Dabei lässt sich bis auf weiteres von zwei Szenarien ausgehen: Dem Basisszenario der säkularen Stagnation samt anhaltender Inflation sowie dem Worst-Case-Szenario der Stagflation. Letzteres gilt vielen als Schreckgespenst der Stunde, das unheilvolle Erinnerungen an die 70er Jahre wach werden lässt. Damals wie heute löste ein Anstieg der Energiekosten eine tiefe Krise in den westlichen Industrienationen aus, die sich erst durch ein hartes Eingreifen der Zentralbanken überwinden ließ – die Rosskur des Volcker-Schocks. Ein Szenario, das nun erneut diskutiert wird und in den USA bereits ihren Niederschlag in den Erwartungen an die Notenbankpolitik gefunden hat. Anders die Situation in Europa, wo eine größere Abhängigkeit vom russischen Gas die Angst vor einer starken Rezession aufwirft. Gelähmt durch den Zielkonflikt von Inflationsbekämpfung und Konjunkturbelebung ist von der EZB hier kaum mit einem energischen Eingreifen zu rechnen, wenngleich Christine Lagarde bereits einen zeitnahen Abbau der EZB-Bilanzen angekündigt hat. Die Notkaufprogramme von Staatsanleihen werden also gedrosselt.

Zwischen den Szenarien

Letzten Endes sollte allen Beteiligten jedoch klar sein, dass seriöse Prognosen aufgrund der komplexen Auswirkungen der Energiepreissteigerungen samt möglicher Zweit- und Drittrundeneffekte derzeit mit besonders großer Unsicherheit zu genießen sind. Bis auf Weiteres gilt für Zentralbanker, Unternehmen und Anleger deshalb das gleiche Credo: Fahren auf Sicht. Anleger sind dabei gut beraten, auf regimeabhängige “Anti-Fragile-Assets” zu setzen.
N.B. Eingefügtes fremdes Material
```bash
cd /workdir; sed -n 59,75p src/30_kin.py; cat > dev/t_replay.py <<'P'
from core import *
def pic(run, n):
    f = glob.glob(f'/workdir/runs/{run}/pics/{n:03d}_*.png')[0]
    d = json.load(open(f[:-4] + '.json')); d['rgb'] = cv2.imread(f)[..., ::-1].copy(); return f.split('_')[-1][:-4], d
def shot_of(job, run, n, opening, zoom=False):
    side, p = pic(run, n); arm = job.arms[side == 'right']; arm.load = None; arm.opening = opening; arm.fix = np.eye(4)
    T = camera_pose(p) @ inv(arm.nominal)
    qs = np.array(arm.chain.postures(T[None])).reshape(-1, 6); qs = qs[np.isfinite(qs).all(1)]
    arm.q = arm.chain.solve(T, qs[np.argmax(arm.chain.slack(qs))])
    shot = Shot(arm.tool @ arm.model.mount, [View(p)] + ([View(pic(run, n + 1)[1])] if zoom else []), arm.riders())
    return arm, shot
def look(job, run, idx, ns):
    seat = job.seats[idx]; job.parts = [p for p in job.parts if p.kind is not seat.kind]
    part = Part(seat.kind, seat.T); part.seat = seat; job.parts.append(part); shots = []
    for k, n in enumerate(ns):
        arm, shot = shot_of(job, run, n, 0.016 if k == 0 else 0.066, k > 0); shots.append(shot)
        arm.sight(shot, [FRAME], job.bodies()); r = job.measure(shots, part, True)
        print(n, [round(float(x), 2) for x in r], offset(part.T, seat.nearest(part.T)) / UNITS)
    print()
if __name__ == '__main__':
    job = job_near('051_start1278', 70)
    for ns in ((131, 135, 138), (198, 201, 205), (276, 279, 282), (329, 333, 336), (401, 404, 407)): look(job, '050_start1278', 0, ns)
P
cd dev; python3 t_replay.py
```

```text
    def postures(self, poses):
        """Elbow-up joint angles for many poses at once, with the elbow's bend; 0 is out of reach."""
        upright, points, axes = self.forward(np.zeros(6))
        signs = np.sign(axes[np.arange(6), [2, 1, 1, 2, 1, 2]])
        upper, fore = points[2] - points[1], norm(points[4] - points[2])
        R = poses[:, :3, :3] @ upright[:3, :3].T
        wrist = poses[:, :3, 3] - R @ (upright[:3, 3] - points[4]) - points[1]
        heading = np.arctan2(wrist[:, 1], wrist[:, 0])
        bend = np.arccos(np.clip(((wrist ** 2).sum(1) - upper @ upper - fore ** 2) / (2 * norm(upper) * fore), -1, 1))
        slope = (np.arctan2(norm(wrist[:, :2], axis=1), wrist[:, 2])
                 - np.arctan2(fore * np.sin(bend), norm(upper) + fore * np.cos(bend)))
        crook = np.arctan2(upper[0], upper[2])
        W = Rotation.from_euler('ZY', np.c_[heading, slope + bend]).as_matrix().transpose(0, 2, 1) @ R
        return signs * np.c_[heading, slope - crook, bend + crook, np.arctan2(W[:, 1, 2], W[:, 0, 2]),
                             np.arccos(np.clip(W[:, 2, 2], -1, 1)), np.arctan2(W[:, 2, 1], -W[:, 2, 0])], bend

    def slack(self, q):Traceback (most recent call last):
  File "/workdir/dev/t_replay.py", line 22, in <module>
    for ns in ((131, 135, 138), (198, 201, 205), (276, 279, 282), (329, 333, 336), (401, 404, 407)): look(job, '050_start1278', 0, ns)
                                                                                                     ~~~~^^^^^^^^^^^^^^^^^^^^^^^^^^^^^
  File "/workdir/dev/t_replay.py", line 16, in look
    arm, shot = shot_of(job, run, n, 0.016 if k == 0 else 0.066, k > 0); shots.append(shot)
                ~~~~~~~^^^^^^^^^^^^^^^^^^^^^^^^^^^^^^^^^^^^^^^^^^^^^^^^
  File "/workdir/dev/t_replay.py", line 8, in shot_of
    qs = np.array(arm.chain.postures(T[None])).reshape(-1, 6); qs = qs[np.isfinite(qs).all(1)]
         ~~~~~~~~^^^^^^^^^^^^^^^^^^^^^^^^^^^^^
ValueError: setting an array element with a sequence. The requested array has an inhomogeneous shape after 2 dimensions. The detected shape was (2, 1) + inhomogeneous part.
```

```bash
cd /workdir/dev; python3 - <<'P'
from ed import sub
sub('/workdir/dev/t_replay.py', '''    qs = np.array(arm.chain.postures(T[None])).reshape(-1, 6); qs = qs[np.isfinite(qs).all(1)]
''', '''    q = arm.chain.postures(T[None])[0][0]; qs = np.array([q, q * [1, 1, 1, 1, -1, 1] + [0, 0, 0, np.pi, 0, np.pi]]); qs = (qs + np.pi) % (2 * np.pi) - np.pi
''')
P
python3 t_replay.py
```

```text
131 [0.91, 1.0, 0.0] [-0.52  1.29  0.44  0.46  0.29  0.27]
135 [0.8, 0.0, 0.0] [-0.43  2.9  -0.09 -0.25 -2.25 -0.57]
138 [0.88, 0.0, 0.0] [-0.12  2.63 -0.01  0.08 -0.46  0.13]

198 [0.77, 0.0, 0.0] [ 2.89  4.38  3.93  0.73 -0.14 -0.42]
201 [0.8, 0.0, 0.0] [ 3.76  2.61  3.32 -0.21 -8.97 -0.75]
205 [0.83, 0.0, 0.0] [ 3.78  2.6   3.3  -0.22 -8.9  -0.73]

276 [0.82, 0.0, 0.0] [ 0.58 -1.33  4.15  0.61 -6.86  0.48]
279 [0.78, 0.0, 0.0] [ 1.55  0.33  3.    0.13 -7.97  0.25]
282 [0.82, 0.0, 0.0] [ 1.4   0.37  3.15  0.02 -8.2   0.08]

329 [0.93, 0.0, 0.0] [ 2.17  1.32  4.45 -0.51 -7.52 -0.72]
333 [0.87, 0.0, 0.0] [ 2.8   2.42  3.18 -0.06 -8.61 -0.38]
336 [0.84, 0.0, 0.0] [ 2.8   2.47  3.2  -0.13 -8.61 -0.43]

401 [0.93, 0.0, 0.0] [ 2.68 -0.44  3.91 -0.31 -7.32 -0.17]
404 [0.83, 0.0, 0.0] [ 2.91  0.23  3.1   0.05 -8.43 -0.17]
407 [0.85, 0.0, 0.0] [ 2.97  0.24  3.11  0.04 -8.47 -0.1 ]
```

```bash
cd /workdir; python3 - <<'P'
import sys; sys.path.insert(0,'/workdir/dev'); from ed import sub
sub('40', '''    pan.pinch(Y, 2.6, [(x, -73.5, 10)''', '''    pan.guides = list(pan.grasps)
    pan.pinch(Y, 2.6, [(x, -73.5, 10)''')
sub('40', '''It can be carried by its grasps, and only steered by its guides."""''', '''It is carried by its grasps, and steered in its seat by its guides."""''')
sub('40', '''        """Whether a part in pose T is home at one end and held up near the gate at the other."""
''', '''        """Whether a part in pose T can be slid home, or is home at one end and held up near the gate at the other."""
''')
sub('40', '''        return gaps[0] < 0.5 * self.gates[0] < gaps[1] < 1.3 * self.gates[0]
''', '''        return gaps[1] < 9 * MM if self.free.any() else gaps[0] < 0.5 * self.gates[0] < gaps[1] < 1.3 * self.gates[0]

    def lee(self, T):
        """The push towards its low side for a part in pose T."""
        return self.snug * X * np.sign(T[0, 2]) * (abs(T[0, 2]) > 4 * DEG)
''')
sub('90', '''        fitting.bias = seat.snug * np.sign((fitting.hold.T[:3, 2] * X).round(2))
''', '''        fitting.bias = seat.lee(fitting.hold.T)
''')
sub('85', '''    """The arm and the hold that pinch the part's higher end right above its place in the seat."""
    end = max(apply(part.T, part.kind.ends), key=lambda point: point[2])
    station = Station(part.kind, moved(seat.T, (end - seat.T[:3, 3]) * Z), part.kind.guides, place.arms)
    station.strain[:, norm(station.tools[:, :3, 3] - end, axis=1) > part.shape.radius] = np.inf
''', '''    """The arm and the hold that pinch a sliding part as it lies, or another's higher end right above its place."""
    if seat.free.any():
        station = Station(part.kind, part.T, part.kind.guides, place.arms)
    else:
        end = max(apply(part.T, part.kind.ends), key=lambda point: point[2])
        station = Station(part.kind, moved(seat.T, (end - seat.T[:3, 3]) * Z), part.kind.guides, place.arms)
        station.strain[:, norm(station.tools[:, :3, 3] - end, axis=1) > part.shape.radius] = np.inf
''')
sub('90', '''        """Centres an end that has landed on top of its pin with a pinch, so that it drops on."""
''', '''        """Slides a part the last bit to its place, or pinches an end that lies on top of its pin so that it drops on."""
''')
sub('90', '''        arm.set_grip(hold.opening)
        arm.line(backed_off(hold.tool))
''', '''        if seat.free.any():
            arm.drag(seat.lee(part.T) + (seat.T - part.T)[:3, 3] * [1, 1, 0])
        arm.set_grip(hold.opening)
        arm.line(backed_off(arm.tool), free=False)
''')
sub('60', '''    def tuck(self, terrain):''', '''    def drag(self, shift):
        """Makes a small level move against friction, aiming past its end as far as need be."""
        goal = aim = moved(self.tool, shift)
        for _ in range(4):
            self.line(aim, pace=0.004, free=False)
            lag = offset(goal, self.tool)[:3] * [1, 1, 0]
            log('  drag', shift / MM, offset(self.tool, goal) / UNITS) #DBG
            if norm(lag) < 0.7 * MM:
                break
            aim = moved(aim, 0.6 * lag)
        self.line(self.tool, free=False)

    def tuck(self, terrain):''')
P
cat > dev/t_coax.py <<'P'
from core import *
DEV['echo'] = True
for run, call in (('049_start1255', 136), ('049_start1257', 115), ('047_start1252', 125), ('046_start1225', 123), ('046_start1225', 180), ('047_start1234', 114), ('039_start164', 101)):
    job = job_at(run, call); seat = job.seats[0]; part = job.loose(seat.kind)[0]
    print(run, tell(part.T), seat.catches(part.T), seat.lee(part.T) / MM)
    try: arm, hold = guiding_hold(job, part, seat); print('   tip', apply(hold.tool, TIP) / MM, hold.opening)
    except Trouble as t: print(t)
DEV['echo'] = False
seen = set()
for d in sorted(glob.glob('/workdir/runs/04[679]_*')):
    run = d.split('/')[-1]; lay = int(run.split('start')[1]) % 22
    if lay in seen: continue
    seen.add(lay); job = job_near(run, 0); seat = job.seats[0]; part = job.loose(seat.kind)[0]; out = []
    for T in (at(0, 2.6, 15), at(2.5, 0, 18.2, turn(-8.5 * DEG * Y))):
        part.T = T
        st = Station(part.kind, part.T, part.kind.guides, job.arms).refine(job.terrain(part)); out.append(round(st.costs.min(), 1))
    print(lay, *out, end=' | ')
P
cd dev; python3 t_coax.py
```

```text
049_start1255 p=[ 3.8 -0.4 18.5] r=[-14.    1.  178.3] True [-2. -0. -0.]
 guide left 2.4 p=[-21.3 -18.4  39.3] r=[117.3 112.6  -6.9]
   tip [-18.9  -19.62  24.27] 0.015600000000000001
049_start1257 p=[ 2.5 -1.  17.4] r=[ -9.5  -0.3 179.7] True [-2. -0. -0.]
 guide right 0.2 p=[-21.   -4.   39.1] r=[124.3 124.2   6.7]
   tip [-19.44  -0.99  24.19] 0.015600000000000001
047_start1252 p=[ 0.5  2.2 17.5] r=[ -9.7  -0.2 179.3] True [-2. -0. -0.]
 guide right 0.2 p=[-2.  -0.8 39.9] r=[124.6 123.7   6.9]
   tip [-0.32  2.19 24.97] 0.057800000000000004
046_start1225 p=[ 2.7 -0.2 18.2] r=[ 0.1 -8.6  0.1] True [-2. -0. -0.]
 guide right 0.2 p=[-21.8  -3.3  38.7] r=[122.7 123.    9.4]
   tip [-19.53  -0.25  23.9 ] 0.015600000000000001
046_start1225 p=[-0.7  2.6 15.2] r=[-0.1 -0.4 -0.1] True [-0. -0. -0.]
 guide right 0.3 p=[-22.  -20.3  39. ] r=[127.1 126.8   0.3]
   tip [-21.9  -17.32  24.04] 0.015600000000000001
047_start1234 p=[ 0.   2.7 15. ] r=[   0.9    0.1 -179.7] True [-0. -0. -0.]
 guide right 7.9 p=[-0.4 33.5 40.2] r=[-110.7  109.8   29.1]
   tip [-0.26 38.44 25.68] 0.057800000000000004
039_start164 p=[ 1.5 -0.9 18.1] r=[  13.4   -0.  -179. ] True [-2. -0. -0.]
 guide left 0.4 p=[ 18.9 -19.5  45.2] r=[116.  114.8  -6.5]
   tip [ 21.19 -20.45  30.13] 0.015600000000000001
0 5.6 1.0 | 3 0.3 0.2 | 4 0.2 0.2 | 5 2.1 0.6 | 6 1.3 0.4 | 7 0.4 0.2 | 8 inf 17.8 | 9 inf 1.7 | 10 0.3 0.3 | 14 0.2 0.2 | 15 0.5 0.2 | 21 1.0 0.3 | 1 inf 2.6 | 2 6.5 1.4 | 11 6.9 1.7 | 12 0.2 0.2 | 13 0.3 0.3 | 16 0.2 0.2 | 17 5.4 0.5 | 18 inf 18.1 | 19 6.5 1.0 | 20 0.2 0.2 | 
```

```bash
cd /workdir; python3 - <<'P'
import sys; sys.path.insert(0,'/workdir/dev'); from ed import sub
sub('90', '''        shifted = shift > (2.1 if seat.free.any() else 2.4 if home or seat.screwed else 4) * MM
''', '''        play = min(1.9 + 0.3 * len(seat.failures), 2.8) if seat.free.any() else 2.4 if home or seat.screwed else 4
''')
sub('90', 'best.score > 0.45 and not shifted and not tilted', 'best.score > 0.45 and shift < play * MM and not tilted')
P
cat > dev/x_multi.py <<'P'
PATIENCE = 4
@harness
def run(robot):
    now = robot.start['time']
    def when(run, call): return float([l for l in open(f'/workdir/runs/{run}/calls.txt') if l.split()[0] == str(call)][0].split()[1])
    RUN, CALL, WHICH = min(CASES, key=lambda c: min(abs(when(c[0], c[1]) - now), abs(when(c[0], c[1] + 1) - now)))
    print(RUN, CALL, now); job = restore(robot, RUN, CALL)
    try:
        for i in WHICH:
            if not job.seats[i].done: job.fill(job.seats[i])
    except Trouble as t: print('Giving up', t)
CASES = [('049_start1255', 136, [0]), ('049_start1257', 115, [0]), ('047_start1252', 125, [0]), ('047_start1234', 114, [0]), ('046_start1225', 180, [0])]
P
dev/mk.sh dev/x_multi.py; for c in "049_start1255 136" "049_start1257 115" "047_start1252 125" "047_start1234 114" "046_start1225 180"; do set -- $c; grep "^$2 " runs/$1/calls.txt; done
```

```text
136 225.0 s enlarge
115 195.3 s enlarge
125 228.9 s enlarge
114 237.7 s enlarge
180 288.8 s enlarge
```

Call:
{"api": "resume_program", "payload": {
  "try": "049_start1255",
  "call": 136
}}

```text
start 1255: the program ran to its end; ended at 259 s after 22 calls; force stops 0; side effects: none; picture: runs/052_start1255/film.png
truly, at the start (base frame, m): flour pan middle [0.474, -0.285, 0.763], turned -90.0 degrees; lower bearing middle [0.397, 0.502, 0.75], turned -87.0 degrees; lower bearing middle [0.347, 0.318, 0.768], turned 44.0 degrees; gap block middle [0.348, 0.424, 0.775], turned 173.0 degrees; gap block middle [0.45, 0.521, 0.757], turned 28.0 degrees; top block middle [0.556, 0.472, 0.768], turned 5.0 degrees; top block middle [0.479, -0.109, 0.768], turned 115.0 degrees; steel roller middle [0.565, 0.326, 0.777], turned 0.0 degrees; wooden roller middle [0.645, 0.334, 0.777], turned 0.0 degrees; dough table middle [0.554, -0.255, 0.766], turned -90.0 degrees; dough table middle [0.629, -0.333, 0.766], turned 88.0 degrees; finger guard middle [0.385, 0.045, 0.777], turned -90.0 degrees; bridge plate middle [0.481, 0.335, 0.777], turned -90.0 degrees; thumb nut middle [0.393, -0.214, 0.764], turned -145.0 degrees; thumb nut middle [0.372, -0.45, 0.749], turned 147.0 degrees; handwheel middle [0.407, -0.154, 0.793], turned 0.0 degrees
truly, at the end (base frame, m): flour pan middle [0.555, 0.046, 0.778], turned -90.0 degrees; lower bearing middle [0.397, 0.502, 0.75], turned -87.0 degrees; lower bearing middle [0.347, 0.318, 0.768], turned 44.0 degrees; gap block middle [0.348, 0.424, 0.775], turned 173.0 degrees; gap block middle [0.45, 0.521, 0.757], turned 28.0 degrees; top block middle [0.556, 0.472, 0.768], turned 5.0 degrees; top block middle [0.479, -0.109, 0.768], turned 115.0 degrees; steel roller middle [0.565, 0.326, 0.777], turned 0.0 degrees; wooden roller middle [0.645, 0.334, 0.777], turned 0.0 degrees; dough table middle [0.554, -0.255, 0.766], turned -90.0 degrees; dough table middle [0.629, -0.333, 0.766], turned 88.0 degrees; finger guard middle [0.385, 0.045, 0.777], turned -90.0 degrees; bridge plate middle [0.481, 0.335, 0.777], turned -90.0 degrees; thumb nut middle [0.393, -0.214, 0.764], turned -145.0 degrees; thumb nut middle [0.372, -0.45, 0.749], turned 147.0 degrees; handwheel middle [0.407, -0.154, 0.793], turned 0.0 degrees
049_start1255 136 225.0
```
Mit anderen Worten: Je nach Inflations- und Wachstumsentwicklung gilt es in Zukunft zügig umzuschichten und zwischen verschiedenen Häfen zu wechseln. Im Fall unseres Basisszenarios bieten sich US-Finanzwerte an, die von traditionell von einem Zinserhöhungszyklus profitieren dürften, sowie Dienstleiter, die durch die Lockerung der Corona-Maßnahmen an Auftrieb gewinnen. Im Vorteil sind auch alle Unternehmen, die über ein „sturmerprobtes“ Geschäftsmodell verfügen und stabile Gewinnmargen aufweisen, z.B. Technologie- und Pharmawerte. Darüber hinaus können auch hochrentierliche Anleihen mit einer kurzen Laufzeit im Kampf gegen Inflation und Volatilität helfen. Tritt jedoch das Szenario einer Stagflation ein, sind Gold und Liquidität erste Wahl.